Tegucigalpa, Honduras.— La consejera presidenta del CNE, Ana Paola Hall, denunció amenazas de muerte contra ella y su hija durante el proceso electoral, rechazando cuestionamientos sobre sus afinidades políticas mientras se prepara para dirigir el escrutinio especial que definirá oficialmente al próximo presidente.
«Durante años se ha tenido que soportar ataques que hace meses han llegado al nivel de amenazas de muerte contra mí y contra mi hija», escribió Hall en su cuenta de X, exponiendo la presión que enfrenta la máxima autoridad electoral en momentos críticos de la transición democrática.
La funcionaria denunció «rumores de falsas afinidades políticas y chismes de pasillo odiosos inventándome incluso historias personales ridículas», defendiendo su independencia institucional ante señalamientos que buscan cuestionar su imparcialidad en el proceso electoral.
Hall reafirmó su identidad política declarando que «mi liberalismo es de familia, de cuna y de convicción», cuestionando las intenciones de quienes «pretenden inventar dudas al respecto, justamente en este momento» cuando el CNE debe completar la declaratoria oficial de resultados.
«A pesar de lo que hagan, no me distraeré de mis responsabilidades y actuaré de la forma decente y honesta que siempre he hecho. ¡Yo no tengo precio!», externó la consejera presidenta, rechazando cualquier intento de presión o corrupción sobre su gestión electoral.
La funcionaria pidió a sus colaboradores «no hacer caso de esos rumores que pretenden mancharlos», prometiendo que «la historia les hará justicia» y comprometiéndose a luchar para que así sea, defendiendo la integridad de su equipo técnico.

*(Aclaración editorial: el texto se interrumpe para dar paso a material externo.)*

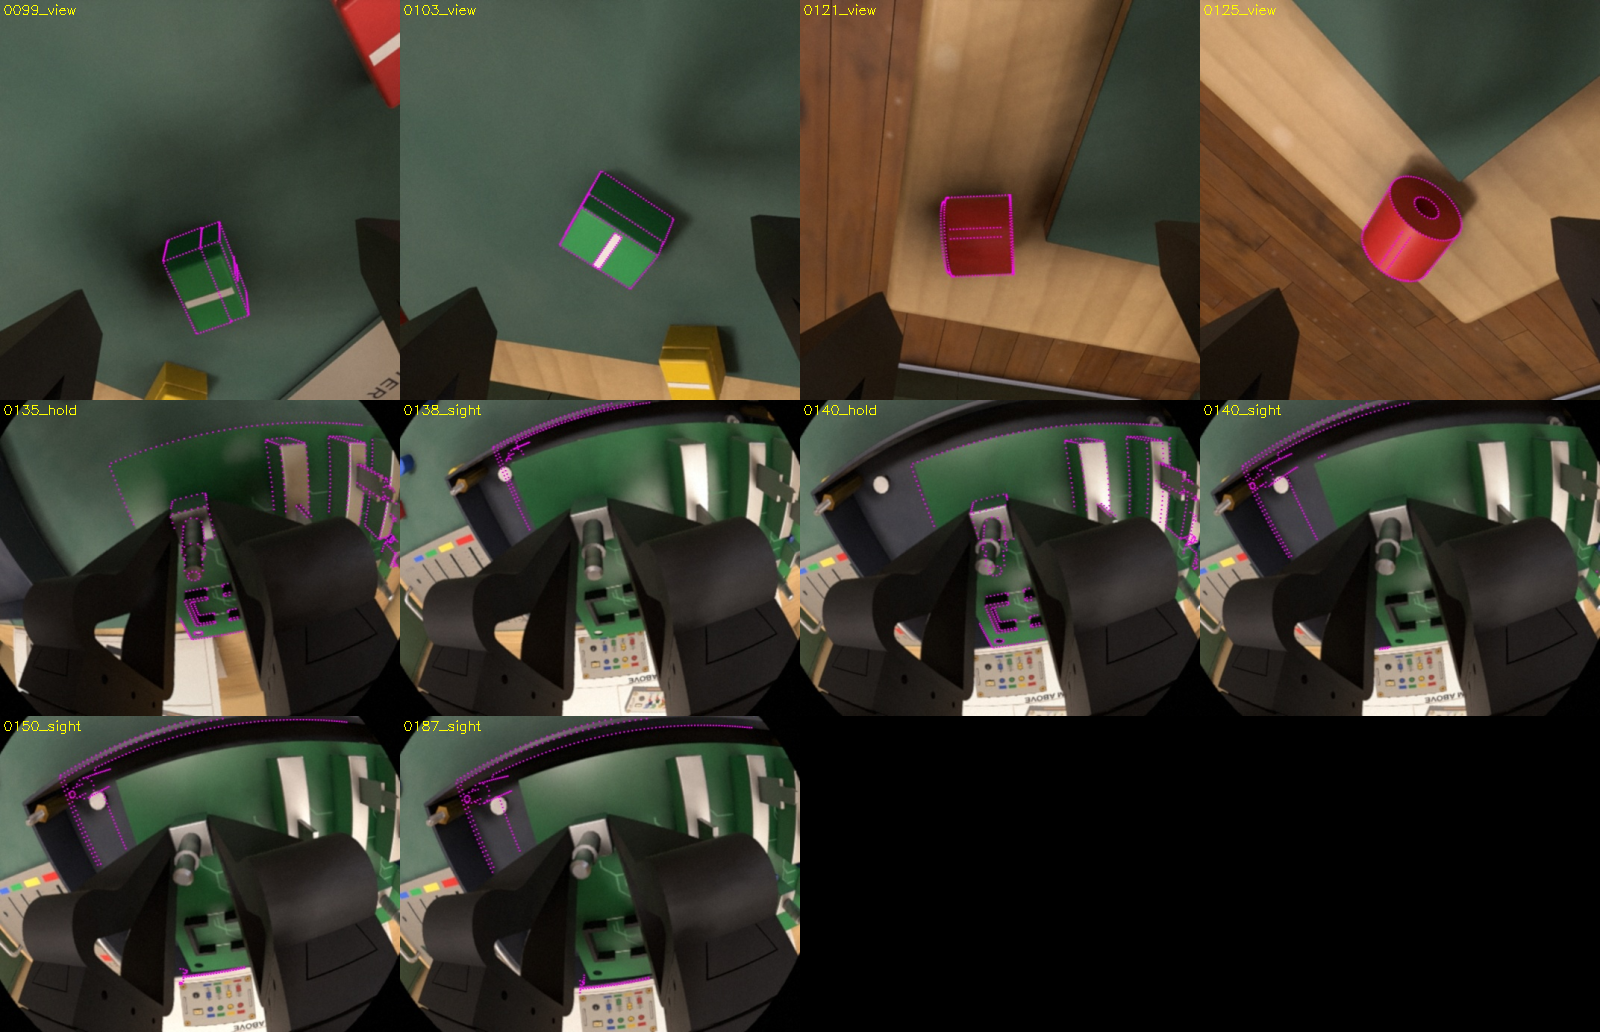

Hall concluyó con determinación: «¡Con fuerza, disciplina y amor de país, juntos terminaremos las Elecciones Generales 2025; tal como hace años repito: lo haremos llueva, truene o relampaguee!», reafirmando su compromiso institucional pese a las presiones.
Las amenazas contra Hall se producen mientras Libre mantiene su estrategia de obstaculización a través del consejero Marlon Ochoa, quien prometió no firmar la declaratoria, generando tensión institucional que podría trasladar la decisión al Congreso Nacional.
La denuncia de la consejera presidenta expone el clima de polarización y presión que enfrenta el CNE para completar su función constitucional, mientras sectores políticos cuestionan la legitimidad del proceso que confirmará el triunfo de Nasry Asfura el próximo 27 de enero.